Rocket Multimedia: The standard question is: “What does a producer do?” Could you explain your role as a producer on films like Beeswax?

Ethan Vogt: Andrew is the only person I’ve produced for, so my role is very much a product of the particular relationship that we have.  We were in the same introductory class in film school and have been working together for 12 years now, having made three features during that time.  On the film set, I hope to give Andrew a sense of confidence that everything is will get done, that we will make the shooting schedule, and that crew is happy and motivated.  My role is very “hands-on,” basically doing whatever is called on so that we can keep a very small crew on these films.  This keeps the actors comfortable and creates an atmosphere conducive to making the kind of work that Andrew is interested in. So it’s a role that we’ve invented that has worked really well for the last three films and one that I hope to continue with him.

On Hollywood films, the “producer” can be anyone from a person who shows up at the last minute with some money, to a person who has made the project happen entirely (optioning the book, hiring a screenwriter, picking the director, having final cut in the edit).  With Andrew: he’s the creator, I’m a trusted “enabler.” I try to be the kind of producer that I would like to have if I was directing by allowing Andrew to own the creative vision and just helping him achieve it.  We work well together and I’m really proud of the work we’ve done so far.

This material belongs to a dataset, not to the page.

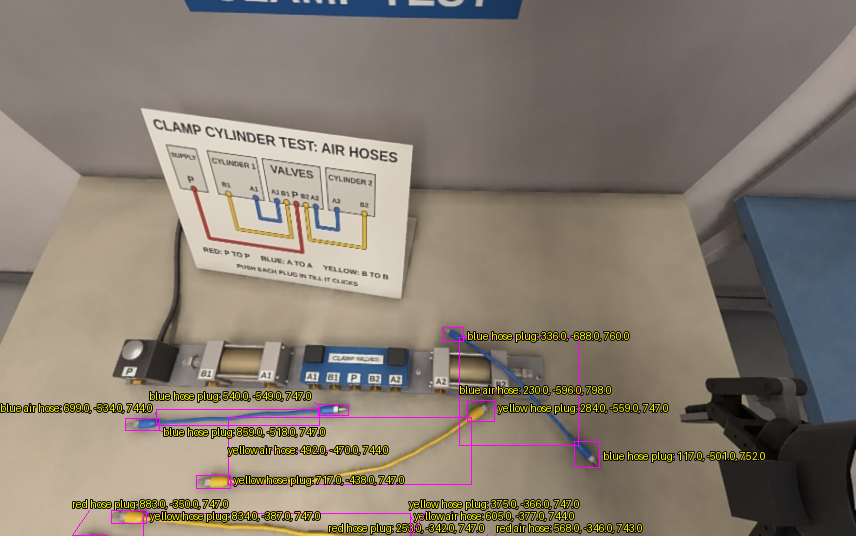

R: I’ve read in various articles about how you used two minivans on Funny Ha Ha and one on Mutual Appreciation [to carry all the film equipment]. And I read in one Film Comment article that you guys used your lighting and gaffing equipment on Funny Ha Ha. And I feel like that kind of aesthetic has always appealed to me and I’ve always been told by the establishment and everybody says, “You can’t do that. You need 100 people on a film set.” How has that experience been for you as far as dealing with a small group of people whom you’re friends with and that sort of thing?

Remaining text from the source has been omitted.